Question

The one which is least basic is
(A) \[N{{H}_{3}}\]
(B) \[{{C}_{6}}{{H}_{5}}N{{H}_{2}}\]
(C) \[{{\left( {{C}_{6}}{{H}_{5}} \right)}_{3}}N\]
(D) \[{{\left( {{C}_{6}}{{H}_{5}} \right)}_{2}}NH\]

Answer 1

Hint: In this, we will use the Lewis concept of acid and base as in given options, nitrogen contains lone pairs of electrons. According to Lewis' concept, a base is a substance that donates its lone pair of electrons to an electron-deficient atom. So a good base in comparison will be that which can easily give its lone pair or make available a lone pair of electrons to electron-deficient species.

Complete Step by Step Answer:
In given options, nitrogen (valence of 3 and one lone pair) is the central metal and its basic character depends on other atoms with which it is bonded. In ammonia (\[N{{H}_{3}}\]), \[{{C}_{6}}{{H}_{5}}N{{H}_{2}}\], \[{{\left( {{C}_{6}}{{H}_{5}} \right)}_{3}}N\], and \[{{\left( {{C}_{6}}{{H}_{5}} \right)}_{2}}NH\], nitrogen has lone pair and it can donate its lone pair to electron-deficient species so, all can behave as lewis base. But which is least basic?

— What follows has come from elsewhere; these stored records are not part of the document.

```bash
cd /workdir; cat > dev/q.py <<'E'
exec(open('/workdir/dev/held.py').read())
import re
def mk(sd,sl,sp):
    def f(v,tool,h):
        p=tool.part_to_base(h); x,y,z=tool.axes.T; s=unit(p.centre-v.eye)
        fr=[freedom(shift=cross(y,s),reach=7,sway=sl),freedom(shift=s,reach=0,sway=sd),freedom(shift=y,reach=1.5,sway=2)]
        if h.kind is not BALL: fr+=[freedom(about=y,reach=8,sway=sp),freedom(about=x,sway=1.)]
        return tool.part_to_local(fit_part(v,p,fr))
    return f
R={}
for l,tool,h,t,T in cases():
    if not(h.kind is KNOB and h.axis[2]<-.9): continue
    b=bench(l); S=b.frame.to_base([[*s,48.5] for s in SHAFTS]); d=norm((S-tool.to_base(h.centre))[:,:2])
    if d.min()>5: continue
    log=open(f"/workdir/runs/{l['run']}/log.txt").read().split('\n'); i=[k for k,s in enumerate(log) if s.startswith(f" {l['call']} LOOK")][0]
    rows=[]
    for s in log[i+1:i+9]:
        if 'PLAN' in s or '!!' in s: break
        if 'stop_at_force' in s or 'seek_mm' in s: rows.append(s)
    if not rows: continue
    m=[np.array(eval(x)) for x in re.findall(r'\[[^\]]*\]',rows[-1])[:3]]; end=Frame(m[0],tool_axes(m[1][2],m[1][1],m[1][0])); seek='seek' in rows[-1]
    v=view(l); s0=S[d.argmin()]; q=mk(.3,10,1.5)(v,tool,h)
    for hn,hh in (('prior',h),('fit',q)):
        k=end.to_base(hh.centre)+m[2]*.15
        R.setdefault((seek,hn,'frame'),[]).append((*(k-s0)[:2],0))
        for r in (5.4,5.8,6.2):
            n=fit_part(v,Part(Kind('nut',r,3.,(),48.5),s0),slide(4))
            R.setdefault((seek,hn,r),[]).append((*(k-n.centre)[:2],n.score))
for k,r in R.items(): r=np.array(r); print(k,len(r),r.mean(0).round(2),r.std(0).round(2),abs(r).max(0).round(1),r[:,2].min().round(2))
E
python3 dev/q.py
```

The basic character of nitrogen compounds depends on atoms bonded to nitrogen. Atoms bonded to nitrogen other than hydrogen is benzene in given options. In benzene, there is double bond conjugation therefore, it shows resonance through delocalization of pi electrons. Also, lone pairs can take part in resonance and so, lone pairs will be less available to electron-deficient species.

Thus, the greater the number of benzene compounds bonded with nitrogen, the less will lone pair of electron available to electron-deficient atom (as lone pair busy in resonance) and thus will be least basic as compared to those compounds in which nitrogen bonded with less number of benzenes. As in option C, nitrogen is bonded with the maximum number of benzene so it will be the least basic of all others.
Thus, the correct option is C.

Note: In all the above options central metal is nitrogen whose atomic number is 7. So its electronic configuration is \[1s{}^\text{2},\text{ }2s{}^\text{2},\text{ }2p{}^\text{3}\]. From its electronic configuration, it is clear that the valence (tendency to form a bond to complete its octet) of nitrogen is three and one lone pair in the 2s orbital. Thus, it behaves like a lewis base as it has a lone pair in its inner orbit.